Graduate Student UMass Chan Medical School Worcester, Massachusetts, United States
Disclosure(s):
Kristy Chiang: No financial relationships to disclose
Introduction/Rationale: Gain-of-function (GOF) mutations in the dsDNA sensing adaptor STING lead to a severe auto-inflammatory syndrome known as STING-Associated Vasculopathy with onset in Infancy (SAVI). Patients develop interstitial lung disease (ILD) resulting in respiratory failure. Mice heterozygous for the most common SAVI mutation, STING V154M/WT (VM), develop bronchus-associated lymphoid tissue (BALT) that is driven by VM-expressing endothelial cells (ECs). However, EC-specific VM expression is not sufficient for myeloid cell infiltration of lung tissue nor compromised lung function. Thus, we hypothesized that both non-hematopoietic cells (ECs) and VM-expressing myeloid cells are required to cause the lung disease phenotype exhibited by the original VM mice.
Methods: To better understand the role of hematopoietic cells in both BALT formation and lung dysfunction, we generated bone marrow radiation chimeras such that lethally irradiated WT or VM mice were reconstituted with bone marrow stem cells isolated from either WT mice or mice where VM expression was limited to myeloid cells. The VM mutation was restricted to myeloid cells by crossing VM conditional knock-in (CKI) mice to LysM-Cre mice (CKI x LysM-Cre).
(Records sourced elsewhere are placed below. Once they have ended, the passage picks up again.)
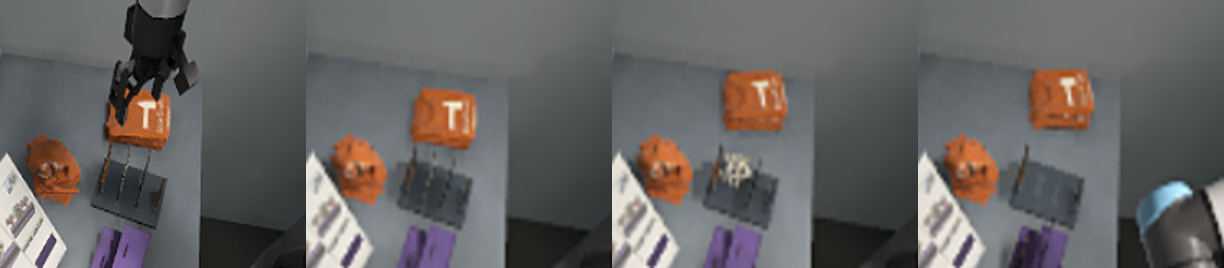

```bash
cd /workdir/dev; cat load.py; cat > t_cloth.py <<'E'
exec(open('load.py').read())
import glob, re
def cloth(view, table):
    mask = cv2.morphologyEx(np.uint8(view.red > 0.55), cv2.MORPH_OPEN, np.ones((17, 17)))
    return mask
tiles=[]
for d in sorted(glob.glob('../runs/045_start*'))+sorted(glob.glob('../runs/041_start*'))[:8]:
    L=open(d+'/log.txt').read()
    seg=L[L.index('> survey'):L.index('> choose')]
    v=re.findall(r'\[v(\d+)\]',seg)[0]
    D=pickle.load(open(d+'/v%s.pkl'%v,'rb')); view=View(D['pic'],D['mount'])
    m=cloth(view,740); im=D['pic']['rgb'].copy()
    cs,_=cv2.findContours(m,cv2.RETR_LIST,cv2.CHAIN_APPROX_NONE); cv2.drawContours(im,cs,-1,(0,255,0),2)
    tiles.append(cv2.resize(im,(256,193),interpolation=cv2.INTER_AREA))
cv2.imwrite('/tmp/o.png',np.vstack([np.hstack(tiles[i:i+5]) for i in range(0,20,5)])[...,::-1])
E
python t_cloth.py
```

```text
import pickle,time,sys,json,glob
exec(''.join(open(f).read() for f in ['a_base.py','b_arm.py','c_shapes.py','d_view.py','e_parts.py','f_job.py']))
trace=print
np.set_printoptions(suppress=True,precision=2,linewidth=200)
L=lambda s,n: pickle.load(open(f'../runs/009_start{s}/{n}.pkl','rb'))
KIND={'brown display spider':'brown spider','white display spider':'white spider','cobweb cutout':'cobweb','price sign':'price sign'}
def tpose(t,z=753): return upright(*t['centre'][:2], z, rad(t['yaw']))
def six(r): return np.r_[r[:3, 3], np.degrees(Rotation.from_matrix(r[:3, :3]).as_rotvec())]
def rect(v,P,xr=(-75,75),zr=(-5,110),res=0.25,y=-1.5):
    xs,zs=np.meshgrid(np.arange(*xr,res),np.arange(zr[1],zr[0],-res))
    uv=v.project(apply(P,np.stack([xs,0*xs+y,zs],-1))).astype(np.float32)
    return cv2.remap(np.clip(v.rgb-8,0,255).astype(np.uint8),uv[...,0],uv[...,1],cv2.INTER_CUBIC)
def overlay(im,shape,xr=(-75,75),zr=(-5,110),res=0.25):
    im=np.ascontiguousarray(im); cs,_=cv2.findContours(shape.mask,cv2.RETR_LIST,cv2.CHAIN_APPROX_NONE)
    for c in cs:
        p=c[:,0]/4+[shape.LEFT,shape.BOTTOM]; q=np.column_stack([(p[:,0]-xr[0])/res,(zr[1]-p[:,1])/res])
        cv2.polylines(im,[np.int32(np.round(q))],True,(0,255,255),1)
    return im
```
Results: VM mice reconstituted with either WT or CKI x LysM-Cre stem cells developed extensive BALT formation. However, only the mice reconstituted with CKI x LysM-Cre stem cells exhibited significantly compromised lung function and this was associated with significantly increased myeloid cell infiltration of the lungs. WT mice reconstituted with CKI x LysM-Cre stem cells did not develop BALT, lung myeloid cell infiltration, or show compromised lung function.
Conclusion: STING GOF mutation in both myeloid and non-hematopoietic cells is required for compromised lung function that phenocopies the original VM mouse, highlighting a critical synergy between VM-expressing myeloid cells and VM-expressing non-hematopoietic cells in the development of fulminant lung disease.